Two styles of beef production: Is one criminal in Colorado?
While we were in Fairplay covering the Vern Wagner “Fitness” hearing, we met Davis Waldo, an interesting gentleman who was going to testify on Vern’s behalf. He had written a document to submit to the court, which he gave us permission to publish here.
Opinions of Davis Waldo, a lessor of 35 acres to Vern Wagner for grazing and president of the Elkhorn Grazing Association
Re: temporary injunction and request for permanent injunction against Vern Wagner by Colorado Dept. of Agriculture
Education: B.S. Agriculture Science, Univ. of Illinois
M. B. A., Univ of Illinois
Profession: stockbroker, investor
Ag experience: As a young man I worked as a farm hand off and on for a total of 3 years on my step-dad’s 1500 acre farm in Illinois. His operation included a 400 head cow-calf operation and a feedlot.
Statement of opinion:
On one side of the aisle, the defendant, there is a philosophy, taught in college, and reinforced by my limited experience with farmers and ranchers, that a cow is a unit of production. The job of the rancher/farmer is to make good decisions or gambles with all of the units of production; cows, bulls, grass, purchased nutrients, machinery, labor, and capital. If he makes good gambles, then over the long haul he gets to stay in business, provide for his family, and maybe have an enterprise he can hand to another generation. If he makes poor gambles, or economic, social, and regulatory forces do not allow for a solution that produces a long-term profit, he goes out of business. In making these business decisions, he is allowed to gamble with the lives of his cows and bulls. The fate of a new-born calf is to die, probably at a time and place of the choice of his owner or manager. To be shot, strung up, cut up with saws, and distributed to consumers on plastic packages at the meat counter. If fate elects that first this animal should be allowed to reproduce, then that process is managed by the cow-calf operator.
Cows convert complex carbohydrates which are otherwise unusable by man into high quality protein. They range over large amounts of land, harvesting grasses and their offspring spend much of their lives in a feedlot eating concentrated feeds that produce large amounts of growth and weight gain. So far, society has decided they want this process to continue.

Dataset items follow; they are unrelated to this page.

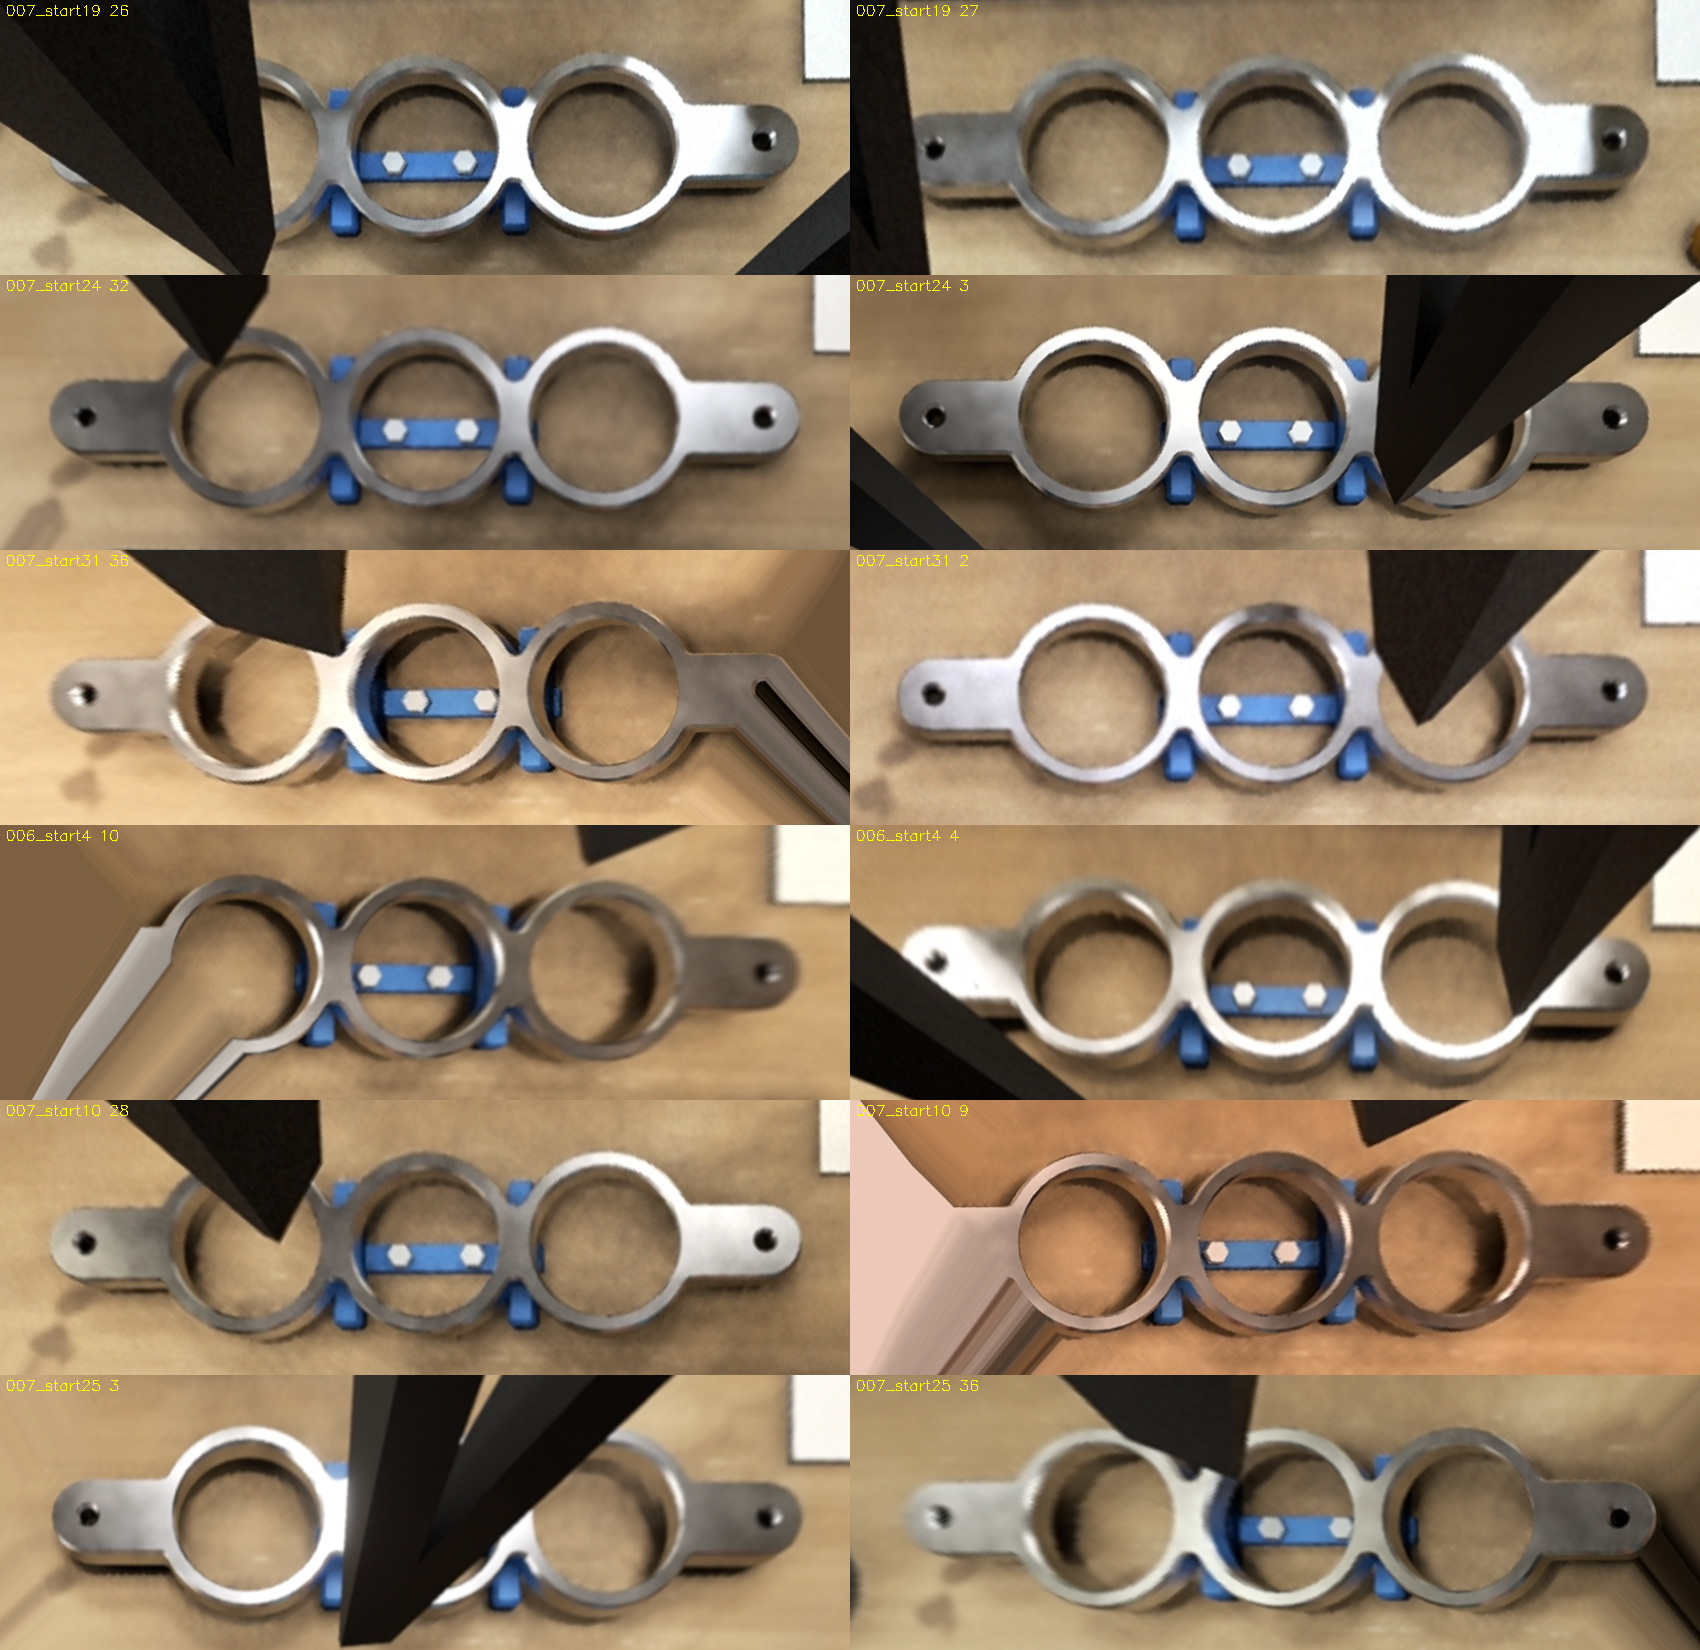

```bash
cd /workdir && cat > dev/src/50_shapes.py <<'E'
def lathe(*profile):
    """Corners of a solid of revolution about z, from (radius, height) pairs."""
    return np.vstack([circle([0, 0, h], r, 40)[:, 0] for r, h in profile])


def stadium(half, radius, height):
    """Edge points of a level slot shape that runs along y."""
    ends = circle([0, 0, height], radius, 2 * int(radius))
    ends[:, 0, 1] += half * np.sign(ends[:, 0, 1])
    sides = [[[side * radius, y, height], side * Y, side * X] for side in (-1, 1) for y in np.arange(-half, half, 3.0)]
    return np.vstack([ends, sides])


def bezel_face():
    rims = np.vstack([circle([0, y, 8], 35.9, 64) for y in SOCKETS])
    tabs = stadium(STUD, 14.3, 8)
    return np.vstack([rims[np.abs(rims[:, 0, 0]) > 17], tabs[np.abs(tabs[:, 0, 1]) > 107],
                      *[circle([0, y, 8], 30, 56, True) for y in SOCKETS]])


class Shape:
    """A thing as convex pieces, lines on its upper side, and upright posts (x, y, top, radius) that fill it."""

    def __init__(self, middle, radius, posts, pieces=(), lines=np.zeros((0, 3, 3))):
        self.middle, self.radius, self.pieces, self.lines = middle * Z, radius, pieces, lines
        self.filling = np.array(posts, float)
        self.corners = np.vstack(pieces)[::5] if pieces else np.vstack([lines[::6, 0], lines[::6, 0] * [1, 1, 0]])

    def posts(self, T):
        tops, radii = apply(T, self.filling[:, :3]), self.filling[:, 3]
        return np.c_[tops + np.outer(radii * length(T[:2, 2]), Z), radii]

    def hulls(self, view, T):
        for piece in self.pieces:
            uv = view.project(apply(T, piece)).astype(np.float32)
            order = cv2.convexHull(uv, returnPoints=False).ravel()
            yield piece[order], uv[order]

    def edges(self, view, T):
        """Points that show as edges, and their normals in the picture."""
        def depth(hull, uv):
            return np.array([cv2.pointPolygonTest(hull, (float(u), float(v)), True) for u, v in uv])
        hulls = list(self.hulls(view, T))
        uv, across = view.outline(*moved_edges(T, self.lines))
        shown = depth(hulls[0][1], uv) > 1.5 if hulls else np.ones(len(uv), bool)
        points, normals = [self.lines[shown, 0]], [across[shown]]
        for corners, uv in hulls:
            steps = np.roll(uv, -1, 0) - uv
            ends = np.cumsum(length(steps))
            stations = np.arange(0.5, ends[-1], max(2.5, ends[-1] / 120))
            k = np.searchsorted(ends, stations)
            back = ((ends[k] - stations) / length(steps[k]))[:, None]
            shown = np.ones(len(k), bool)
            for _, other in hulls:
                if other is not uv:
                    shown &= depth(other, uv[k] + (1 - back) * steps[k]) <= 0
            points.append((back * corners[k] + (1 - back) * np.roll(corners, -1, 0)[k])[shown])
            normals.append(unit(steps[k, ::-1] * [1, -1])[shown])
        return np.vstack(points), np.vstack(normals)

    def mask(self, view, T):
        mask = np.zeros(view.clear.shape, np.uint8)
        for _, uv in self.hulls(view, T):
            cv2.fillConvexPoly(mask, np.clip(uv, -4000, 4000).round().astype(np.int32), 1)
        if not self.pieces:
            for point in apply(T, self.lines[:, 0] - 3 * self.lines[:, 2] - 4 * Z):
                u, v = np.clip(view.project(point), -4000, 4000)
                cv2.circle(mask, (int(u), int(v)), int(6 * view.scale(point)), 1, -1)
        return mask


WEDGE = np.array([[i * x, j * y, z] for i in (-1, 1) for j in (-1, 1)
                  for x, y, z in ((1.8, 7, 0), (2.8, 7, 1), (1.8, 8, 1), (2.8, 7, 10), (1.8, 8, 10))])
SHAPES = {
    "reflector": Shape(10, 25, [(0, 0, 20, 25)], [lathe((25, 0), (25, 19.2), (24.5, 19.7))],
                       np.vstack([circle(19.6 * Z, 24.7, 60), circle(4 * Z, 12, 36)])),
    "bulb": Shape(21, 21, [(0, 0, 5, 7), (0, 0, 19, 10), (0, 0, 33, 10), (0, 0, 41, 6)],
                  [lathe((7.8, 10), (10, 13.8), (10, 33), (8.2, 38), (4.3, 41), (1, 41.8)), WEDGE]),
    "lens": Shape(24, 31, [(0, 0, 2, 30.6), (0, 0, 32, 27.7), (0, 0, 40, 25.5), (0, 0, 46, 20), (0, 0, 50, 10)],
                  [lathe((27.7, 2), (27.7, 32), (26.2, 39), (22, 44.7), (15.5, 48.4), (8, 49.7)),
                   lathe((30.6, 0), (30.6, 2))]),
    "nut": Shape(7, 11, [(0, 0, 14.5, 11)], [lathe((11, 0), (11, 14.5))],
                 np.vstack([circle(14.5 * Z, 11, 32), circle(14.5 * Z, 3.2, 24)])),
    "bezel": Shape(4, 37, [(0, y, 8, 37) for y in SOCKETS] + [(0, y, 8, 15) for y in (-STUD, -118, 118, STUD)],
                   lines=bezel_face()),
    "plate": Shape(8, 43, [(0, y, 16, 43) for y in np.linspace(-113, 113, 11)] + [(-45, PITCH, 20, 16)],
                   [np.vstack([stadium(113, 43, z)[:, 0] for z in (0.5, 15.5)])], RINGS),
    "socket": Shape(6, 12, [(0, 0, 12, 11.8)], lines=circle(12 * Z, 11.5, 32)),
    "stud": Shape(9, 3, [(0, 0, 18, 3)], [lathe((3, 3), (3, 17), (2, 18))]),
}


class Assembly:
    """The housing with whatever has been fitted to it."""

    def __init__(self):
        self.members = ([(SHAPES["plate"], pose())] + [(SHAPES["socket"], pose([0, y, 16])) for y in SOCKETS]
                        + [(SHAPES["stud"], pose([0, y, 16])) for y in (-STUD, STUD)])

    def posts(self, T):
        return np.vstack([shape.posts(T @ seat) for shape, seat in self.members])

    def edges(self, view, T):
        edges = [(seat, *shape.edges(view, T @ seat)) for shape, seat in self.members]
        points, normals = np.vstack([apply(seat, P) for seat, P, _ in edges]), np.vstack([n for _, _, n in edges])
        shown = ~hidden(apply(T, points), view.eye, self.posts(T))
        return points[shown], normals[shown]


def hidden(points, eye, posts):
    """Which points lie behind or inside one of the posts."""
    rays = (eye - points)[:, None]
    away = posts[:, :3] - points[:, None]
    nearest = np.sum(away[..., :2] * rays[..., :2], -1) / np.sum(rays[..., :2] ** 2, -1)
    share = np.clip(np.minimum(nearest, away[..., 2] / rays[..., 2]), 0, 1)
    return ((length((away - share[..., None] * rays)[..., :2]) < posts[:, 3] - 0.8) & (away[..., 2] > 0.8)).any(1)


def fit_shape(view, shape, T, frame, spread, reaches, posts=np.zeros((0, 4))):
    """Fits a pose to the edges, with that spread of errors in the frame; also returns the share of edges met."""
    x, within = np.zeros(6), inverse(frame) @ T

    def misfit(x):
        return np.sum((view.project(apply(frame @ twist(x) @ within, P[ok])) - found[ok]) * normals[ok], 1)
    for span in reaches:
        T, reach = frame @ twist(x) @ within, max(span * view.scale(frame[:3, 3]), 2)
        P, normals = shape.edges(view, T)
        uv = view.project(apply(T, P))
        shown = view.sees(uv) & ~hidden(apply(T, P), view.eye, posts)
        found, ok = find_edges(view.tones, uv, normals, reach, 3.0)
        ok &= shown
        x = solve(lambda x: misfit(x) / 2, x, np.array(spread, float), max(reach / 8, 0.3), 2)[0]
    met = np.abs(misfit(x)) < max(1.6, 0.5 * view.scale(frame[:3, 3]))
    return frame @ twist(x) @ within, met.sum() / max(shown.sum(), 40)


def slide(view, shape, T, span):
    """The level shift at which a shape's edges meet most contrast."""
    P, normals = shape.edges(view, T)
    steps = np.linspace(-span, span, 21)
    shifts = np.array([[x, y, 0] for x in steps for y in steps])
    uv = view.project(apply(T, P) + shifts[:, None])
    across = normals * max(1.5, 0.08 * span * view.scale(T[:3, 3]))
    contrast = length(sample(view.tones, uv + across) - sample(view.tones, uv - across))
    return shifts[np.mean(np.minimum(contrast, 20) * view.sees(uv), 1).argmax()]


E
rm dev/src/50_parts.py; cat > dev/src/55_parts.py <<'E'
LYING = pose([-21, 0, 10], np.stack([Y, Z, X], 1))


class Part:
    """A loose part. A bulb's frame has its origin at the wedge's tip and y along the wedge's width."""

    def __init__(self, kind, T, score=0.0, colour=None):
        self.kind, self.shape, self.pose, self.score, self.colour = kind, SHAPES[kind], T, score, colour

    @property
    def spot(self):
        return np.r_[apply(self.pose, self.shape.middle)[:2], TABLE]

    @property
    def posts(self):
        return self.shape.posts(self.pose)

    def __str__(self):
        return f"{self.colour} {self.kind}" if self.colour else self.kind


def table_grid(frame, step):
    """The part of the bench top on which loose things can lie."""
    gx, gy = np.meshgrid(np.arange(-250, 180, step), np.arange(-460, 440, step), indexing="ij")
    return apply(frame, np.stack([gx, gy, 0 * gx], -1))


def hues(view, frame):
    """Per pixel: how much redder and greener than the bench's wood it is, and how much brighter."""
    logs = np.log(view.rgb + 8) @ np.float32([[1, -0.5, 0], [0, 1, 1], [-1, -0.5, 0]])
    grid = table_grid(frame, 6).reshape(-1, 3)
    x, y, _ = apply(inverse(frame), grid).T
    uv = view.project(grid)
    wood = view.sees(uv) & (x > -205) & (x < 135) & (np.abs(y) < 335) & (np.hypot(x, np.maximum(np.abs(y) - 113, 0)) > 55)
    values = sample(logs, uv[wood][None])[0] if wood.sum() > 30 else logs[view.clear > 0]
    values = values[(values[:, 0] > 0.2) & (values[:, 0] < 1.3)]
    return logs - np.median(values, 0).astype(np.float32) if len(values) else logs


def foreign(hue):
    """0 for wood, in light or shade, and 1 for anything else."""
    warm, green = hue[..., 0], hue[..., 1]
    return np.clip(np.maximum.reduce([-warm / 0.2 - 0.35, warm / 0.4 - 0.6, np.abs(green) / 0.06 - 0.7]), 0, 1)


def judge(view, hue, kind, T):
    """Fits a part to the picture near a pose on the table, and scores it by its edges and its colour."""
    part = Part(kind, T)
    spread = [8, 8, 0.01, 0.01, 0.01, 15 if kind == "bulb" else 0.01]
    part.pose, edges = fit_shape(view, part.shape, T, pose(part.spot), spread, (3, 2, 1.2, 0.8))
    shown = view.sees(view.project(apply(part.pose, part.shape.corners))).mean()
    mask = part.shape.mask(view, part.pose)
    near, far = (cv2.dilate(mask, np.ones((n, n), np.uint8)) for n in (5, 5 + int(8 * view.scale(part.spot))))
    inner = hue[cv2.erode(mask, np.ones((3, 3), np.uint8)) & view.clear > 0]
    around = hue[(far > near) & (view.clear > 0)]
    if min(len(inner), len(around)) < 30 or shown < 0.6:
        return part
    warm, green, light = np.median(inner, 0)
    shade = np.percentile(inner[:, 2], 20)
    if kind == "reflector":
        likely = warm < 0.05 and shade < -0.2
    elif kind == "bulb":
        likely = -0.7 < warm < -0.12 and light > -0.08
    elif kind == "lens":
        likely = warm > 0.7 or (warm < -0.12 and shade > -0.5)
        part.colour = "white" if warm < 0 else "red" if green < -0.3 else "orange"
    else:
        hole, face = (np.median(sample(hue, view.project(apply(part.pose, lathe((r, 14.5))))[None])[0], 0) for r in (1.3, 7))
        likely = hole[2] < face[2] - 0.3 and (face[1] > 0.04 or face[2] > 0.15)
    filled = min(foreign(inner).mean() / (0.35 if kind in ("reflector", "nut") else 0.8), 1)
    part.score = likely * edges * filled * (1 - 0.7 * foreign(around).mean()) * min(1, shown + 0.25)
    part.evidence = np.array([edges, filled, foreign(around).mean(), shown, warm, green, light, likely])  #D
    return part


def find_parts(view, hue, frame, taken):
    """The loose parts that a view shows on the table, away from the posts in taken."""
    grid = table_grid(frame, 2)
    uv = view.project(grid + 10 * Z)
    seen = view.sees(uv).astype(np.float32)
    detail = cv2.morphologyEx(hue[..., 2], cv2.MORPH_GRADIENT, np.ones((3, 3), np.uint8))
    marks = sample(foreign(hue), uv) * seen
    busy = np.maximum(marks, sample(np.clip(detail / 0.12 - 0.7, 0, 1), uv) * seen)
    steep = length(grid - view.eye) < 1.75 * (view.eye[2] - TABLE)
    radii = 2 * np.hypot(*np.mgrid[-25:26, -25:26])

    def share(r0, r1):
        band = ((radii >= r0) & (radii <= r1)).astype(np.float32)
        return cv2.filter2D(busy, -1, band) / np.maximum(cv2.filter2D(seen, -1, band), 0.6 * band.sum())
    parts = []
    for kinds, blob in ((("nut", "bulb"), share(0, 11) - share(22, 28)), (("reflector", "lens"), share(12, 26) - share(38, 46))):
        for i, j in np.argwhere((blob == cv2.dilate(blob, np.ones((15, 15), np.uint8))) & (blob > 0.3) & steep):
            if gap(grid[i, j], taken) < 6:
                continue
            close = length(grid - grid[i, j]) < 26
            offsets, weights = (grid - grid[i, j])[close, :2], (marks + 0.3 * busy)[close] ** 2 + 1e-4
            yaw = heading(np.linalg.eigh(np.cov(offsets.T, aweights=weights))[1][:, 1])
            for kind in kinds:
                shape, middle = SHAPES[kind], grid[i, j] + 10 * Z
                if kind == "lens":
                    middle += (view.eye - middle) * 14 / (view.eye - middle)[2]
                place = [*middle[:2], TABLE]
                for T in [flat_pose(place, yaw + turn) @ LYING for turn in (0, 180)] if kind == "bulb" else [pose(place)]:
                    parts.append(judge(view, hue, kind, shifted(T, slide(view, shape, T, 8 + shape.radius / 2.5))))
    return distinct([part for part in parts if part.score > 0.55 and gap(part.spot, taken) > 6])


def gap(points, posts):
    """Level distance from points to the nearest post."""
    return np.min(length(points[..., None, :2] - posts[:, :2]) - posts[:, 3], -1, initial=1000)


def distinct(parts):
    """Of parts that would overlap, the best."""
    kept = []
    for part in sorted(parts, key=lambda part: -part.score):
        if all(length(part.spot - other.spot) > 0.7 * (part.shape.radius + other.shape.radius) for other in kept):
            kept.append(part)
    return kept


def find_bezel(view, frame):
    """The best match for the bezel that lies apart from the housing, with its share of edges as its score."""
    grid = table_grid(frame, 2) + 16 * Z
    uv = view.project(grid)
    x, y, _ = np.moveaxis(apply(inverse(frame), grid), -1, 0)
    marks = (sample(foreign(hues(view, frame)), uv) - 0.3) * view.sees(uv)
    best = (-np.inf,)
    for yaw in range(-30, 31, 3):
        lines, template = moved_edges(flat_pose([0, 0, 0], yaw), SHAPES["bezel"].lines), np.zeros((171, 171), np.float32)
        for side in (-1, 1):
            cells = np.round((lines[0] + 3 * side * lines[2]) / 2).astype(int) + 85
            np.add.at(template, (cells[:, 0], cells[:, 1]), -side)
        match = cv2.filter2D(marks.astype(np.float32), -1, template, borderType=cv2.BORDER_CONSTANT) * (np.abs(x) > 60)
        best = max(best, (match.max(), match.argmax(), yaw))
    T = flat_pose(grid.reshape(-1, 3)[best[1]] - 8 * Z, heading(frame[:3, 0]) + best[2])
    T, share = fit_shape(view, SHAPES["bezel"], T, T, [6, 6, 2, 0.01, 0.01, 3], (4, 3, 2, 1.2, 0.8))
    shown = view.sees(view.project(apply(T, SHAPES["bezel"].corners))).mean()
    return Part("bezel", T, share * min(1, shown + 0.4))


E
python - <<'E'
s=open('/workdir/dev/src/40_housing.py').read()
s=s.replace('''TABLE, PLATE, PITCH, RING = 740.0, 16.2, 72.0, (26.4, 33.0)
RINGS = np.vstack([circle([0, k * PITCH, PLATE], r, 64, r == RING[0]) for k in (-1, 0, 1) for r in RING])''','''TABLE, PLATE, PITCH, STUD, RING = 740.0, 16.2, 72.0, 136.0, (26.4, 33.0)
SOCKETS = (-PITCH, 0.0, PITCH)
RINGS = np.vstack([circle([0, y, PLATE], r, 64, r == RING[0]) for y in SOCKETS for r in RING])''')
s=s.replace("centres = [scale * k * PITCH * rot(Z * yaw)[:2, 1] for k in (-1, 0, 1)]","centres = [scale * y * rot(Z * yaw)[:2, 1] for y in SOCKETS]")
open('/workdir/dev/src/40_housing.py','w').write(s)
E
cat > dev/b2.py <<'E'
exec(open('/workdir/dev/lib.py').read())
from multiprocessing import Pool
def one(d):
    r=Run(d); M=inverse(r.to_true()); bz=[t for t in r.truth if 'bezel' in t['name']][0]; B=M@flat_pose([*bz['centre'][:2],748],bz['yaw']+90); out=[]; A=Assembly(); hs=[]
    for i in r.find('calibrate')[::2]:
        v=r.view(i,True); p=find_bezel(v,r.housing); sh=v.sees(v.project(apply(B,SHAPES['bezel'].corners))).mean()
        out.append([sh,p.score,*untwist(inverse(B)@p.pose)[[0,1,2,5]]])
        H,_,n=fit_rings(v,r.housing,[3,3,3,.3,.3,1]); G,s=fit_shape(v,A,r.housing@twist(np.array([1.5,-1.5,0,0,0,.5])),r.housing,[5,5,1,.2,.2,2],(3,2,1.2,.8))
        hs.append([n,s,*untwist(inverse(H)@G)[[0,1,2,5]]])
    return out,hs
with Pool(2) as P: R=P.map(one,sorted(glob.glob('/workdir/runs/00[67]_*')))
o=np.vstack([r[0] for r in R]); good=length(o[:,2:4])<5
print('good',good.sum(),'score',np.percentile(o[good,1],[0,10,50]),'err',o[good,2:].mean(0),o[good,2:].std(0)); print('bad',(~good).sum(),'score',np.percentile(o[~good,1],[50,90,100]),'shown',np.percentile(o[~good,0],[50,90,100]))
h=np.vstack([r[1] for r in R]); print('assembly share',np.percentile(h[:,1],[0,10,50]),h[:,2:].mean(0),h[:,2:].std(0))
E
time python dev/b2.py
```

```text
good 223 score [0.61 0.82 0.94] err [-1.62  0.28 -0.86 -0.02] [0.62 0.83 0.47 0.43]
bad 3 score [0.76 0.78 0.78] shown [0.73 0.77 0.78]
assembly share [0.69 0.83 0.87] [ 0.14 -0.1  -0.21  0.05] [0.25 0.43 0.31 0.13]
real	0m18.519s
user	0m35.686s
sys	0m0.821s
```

For the other side of the aisle, the plaintiff, it appears the philosophy is sin without guilt. The consumer wants his beef, but wants to eat it without any guilt that the animal suffered in the production process from placenta to tabletop. The problem is the lack of an objective standard. A few years ago I was caught in a blizzard in southeast Colorado, where in spite of the best and heroic efforts of the ranchers, losses of 80-90% of some herds took place, with total losses in excess of 50,000 head of cattle. I don't recall any ranchers being criminally prosecuted, or their livelihood taken away, their remaining cattle seized by the government and sold at auction following that event, the government permanently enjoining them from owning livestock again, as the plaintiff is asking for in this case. So a fixed standard of a maximum % death loss is apparently not workable.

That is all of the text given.